Ausgecarvte Dateien behalten manchmal die falsche Erweiterung. Wenn sich eine „.docx“ nicht öffnen lässt, mit einem Hex-Editor prüfen oder Umbenennungen nur auf einer Kopie – Sie testen das Format, nicht den letzten brauchbaren Inode.
Administratorrechte, SmartScreen oder Virenscanner blockieren
Installation und Start von einem Konto aus, das bei Windows-Aufforderung hochstufen kann. SmartScreen-Warnungen bedeuten: Code-Signatur und Hash prüfen, nicht blind durchklicken – wiederholte Sperren bei einer als gut bekannten Binärdatei liegen oft an Richtlinien oder einer unter Quarantäne stehenden Datei.
Firmen-Virenscanner und kontrollierter Ordnerzugriff können Lesen der Quelle oder Schreiben von Exporten verhindern. Nach Freigabe durch die Sicherheit enge Ausnahmen nur für den Staging-Pfad und Recuvas Installationsverzeichnis setzen, oder von einer genehmigten portablen Kopie auf Wechselmedium starten.
SD / microSD fällt aus oder will ständig formatiert werden
Format-Hinweise als Warnsignal behandeln, nicht als Lösung. Auf einen Desktop-Kartenleser mit kurzem Kabel wechseln, in Reihe geschaltete Hubs vermeiden und einen anderen Rechner probieren, wenn der Bus mitten im Scan neu startet. Wenn die Karte komplett aus dem Geräte-Manager verschwindet, eher Stromversorgung oder Kartenfehler vermuten als Recuva.
Mehr zu Lesern und dem Formatdialog steht im Blog: SD-Karten-Wiederherstellung.
Zugriff verweigert beim Wiederherstellen in einen Ordner
Ziel wählen, in dem Ihr Benutzerkonto Dateien anlegen darf – Ihr Profil oder ein angeschlossenes Laufwerk mit Schreibrechten. Netzwerkfreigaben brauchen ggf. vor dem Lauf zugeordnete Anmeldedaten; systemgeschützte Stammverzeichnisse und schreibgeschützte Volumes lehnen Schreibvorgänge ab, selbst wenn der Scan gelingt.

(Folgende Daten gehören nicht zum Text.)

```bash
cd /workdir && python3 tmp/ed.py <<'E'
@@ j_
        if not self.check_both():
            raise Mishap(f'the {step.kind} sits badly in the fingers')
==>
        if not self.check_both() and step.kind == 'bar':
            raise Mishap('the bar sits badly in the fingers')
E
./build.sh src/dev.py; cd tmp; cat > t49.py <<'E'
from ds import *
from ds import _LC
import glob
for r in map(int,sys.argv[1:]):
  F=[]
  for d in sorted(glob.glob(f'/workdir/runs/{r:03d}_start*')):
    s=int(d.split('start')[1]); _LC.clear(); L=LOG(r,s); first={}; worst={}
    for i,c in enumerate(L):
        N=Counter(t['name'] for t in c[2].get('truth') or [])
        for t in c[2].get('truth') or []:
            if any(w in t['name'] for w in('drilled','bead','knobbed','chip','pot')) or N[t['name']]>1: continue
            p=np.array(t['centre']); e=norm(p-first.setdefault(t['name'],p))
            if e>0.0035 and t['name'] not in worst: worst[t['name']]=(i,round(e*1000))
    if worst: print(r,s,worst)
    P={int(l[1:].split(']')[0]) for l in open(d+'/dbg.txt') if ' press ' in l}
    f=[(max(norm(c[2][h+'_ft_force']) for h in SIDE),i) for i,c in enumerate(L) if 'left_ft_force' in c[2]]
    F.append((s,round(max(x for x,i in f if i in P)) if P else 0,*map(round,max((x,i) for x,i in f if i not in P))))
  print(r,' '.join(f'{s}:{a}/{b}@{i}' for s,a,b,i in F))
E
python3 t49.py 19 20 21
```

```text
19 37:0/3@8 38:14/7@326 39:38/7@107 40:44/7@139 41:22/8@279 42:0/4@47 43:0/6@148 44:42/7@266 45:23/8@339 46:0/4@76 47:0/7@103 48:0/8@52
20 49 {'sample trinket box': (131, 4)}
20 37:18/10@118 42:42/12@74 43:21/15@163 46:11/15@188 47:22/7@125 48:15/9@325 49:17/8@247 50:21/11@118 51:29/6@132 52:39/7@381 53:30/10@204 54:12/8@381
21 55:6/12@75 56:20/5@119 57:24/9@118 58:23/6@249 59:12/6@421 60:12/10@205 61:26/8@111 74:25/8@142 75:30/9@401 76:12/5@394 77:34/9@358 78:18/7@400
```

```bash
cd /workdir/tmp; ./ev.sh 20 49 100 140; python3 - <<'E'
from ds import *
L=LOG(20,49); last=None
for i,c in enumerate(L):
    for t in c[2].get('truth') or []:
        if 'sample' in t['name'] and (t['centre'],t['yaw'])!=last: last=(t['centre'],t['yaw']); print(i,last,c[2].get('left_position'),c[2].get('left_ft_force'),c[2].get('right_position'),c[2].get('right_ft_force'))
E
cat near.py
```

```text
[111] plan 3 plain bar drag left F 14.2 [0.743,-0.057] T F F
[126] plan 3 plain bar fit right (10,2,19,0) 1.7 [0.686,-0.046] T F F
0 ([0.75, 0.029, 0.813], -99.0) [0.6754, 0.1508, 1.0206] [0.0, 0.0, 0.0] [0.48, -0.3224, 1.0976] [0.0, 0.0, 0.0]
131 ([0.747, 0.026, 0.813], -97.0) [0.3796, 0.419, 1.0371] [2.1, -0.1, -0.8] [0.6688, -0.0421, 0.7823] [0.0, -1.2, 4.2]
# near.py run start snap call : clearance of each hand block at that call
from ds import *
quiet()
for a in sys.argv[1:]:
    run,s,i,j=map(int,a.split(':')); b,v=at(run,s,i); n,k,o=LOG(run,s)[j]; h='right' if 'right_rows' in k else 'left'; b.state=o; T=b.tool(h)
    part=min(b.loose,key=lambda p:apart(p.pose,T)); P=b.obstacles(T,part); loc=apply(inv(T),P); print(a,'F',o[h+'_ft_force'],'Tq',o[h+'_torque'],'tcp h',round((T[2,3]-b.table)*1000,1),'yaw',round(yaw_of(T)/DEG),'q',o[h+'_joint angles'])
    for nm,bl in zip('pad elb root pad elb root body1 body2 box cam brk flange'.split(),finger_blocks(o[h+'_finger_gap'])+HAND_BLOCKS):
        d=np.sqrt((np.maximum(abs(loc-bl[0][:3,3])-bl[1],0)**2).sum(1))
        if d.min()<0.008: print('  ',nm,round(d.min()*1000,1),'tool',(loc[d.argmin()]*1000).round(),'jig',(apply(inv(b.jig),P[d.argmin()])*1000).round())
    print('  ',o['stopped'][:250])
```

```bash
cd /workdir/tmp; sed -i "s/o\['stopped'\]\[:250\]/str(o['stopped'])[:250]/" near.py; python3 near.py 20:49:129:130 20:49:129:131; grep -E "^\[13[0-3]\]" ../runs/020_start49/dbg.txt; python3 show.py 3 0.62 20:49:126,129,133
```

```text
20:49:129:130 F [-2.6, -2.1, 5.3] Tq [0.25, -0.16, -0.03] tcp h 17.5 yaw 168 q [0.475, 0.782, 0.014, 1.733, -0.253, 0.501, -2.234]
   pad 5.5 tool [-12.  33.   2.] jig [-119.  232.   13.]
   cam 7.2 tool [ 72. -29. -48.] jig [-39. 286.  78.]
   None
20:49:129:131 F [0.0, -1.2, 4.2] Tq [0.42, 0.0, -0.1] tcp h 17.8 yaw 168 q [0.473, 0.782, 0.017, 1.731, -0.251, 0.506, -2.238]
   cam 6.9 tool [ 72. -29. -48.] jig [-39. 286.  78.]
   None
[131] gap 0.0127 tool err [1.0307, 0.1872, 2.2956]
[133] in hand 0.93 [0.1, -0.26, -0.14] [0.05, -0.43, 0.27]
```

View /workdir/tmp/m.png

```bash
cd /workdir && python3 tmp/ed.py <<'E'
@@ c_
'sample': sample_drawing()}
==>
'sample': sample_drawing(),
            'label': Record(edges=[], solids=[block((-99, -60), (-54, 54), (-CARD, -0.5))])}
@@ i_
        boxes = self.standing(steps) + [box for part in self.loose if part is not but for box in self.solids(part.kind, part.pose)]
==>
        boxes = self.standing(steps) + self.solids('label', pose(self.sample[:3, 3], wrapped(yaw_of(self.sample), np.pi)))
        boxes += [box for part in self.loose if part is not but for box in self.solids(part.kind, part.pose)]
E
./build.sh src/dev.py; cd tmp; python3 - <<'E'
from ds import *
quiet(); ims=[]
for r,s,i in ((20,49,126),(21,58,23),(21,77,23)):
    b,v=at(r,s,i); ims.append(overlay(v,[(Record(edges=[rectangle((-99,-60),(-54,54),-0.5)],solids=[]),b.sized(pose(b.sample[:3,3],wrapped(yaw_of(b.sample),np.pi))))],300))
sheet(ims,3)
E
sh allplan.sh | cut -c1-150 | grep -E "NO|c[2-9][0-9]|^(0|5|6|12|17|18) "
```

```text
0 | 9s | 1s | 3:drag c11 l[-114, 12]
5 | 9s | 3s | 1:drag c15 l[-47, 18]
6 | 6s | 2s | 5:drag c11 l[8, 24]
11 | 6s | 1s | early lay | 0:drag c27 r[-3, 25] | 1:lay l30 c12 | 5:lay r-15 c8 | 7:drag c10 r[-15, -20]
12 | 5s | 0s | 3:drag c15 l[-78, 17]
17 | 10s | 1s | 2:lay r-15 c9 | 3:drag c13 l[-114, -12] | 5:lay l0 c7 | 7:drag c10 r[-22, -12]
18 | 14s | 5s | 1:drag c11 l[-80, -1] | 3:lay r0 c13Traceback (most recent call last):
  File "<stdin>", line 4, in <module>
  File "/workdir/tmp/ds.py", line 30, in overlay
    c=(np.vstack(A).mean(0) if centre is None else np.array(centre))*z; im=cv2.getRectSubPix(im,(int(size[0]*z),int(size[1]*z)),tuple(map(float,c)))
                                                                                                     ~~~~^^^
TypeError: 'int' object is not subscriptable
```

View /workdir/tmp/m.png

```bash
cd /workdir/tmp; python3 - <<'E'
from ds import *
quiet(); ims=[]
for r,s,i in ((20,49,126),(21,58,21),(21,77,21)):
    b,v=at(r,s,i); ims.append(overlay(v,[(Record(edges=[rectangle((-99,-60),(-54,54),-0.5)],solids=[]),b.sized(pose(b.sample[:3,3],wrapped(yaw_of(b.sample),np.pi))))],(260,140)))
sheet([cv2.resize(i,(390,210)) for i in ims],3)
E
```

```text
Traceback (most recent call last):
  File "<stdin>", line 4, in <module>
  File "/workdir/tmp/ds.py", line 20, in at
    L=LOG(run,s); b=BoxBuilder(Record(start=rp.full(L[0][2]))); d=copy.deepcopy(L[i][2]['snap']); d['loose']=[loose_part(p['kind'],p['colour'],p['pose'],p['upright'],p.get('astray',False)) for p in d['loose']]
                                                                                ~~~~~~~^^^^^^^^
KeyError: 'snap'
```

OneDrive und andere Synchronisationsordner können um Sperren kämpfen. Zuerst auf einen schlichten lokalen Pfad stagen, danach in die Cloud kopieren, wenn sich Öffnen bestätigt.
„Erfolg“ mit generischen Dateinamen und schwachen Vorschauen
Der Tiefenscan liefert oft nummerierte Platzhalter. Nach Größe und Typ sortieren, Stichproben öffnen und mit den Erwartungen des Nutzers abgleichen. Grüner Zustand in der Liste ist ein Hinweis, keine Garantie – siehe Ergebnisraster lesen.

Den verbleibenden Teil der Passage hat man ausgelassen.